Lost in thought, I didn't notice the figure approaching my booth until the sunlight I had been comfortably basking in was blocked. I glanced up, taken entirely off guard by the translucent green eyes of James O'Riley.

His dark hair was pulled back into a knot, scruffy facial hair replacing the clean look I remembered. His lips pulled up in a half smile, regarding me with a nod.

"Catherine Willows. You're looking as beautiful as ever"

I snorted, looking around as though anyone in here had any concept of how audaciously inappropriate this was.

"You're kidding, right?"

He chuckled, running a hand over his mouth.

"Alright, that's a fair reaction. Look, just hear me out…"

I scoffed. "Did you follow me here?"

"No" he answered immediately, raising his hands in a motion of surrender. "I was heading to the police department, thought I'd grab a coffee on my way since I've experienced the swill you guys offer…"

I frowned, shaking my head lightly in confusion. We had strict orders to keep away from him, there was no way they were bringing him in for any more questioning.

"It might be better to talk to you first. Can I…" he motioned to the empty bench on the opposite side of the table, to which I blew out a stream of breath at the absurdity, gesturing towards it in half hearted acceptance.

"Look, I'm sorry about what happened the last time we crossed paths. I was completely out of line, I don't do well under stress…"

I clenched my jaw, crossing my arms tightly over my chest.

"Is that what you want to talk about? Because I'm not interested" I told him, pulse racing under her penetrative gaze.

"No" he answered eventually, dropping his hands onto the table. "Look, if you think I haven't noticed you guys watching me, harassing my family, you're wrong. I could go complain about it to the police, but that doesn't seem to get me anywhere"

I frowned, wondering what he meant by watching, though I had no doubt that Sara and her reckless obsessions were somehow involved. Sighing, I took a long sip of coffee, waiting for him to continue.

"I don't have anything to offer you guys, but since you seem to think I do, I'd like to talk. Answer whatever questions you have. And then be done, with all of this"

I held his gaze for a lingering moment before scoffing quietly, taking another sip of coffee.

"I'm assuming you either haven't spoken to your lawyer, or you're ignoring her advice"

He smiled, shrugging lightly

"Changing peace making tactics.
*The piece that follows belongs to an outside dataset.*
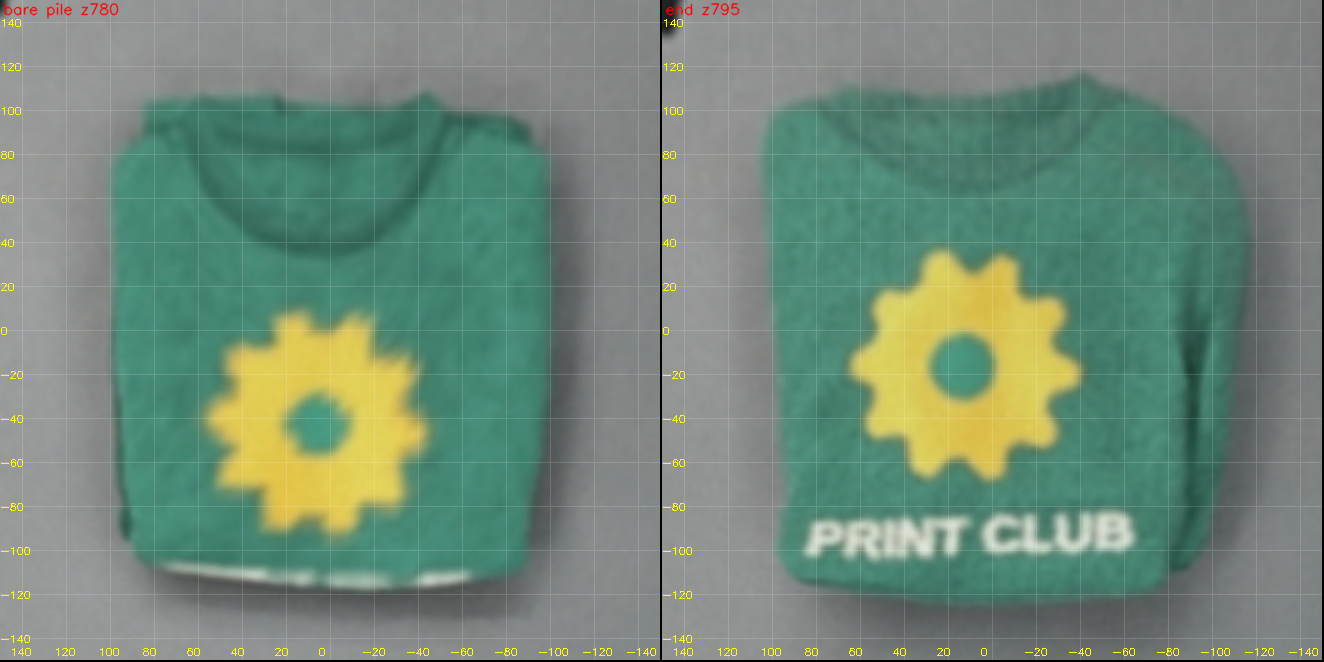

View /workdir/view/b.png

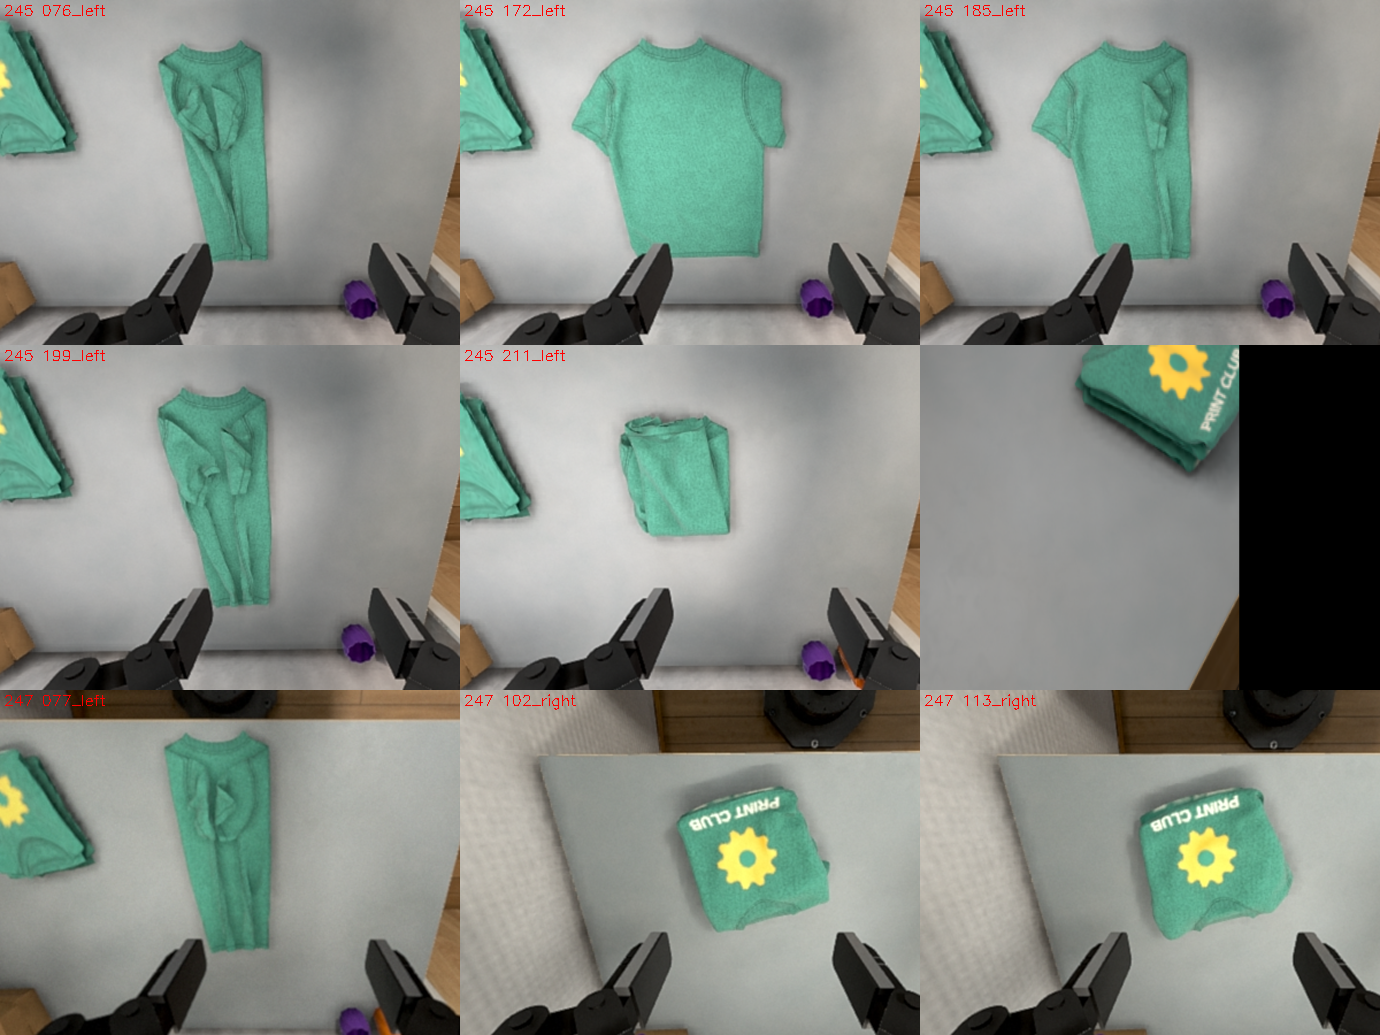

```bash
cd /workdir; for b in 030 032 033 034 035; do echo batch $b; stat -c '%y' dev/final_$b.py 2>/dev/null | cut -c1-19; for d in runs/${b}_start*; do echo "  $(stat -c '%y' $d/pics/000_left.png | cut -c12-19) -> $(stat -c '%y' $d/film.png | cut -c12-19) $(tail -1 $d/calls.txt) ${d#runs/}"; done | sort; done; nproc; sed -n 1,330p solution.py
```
That one wasn't working so well for me"

I searched his eyes, unnerved by the ease of his charm. It was so difficult to imagine him as the man provoking Sara in an ally. The man swinging punches at me when I pushed him too hard. But therein lay his strengths, his ability to manipulate.

I tapped my fingertips against the porcelain beneath them, running through every possible way this could backfire against us. I had no doubt this was simply more manipulation on his part, but getting him back in the interrogation room couldn't hurt. We could use anything at this point.

I sighed, eyeing him as I slipped my phone out of my purse.

"Ask for Captain Brass when you get to the department. I'll let him know your proposition"

He smiled, giving a gentle nod before sliding out of the booth.

"Great. I'm sure I'll see you later then. Enjoy your coffee"

I waited until he was out of earshot to let out a deep breath, leaning heavily back against the booth. Brass was the safest option while I spoke to the undersheriff about this. Kept Sara calm about this. Worked this out in my own mind. Pushing a hand through my hair, I put the call through, preparing for a fight.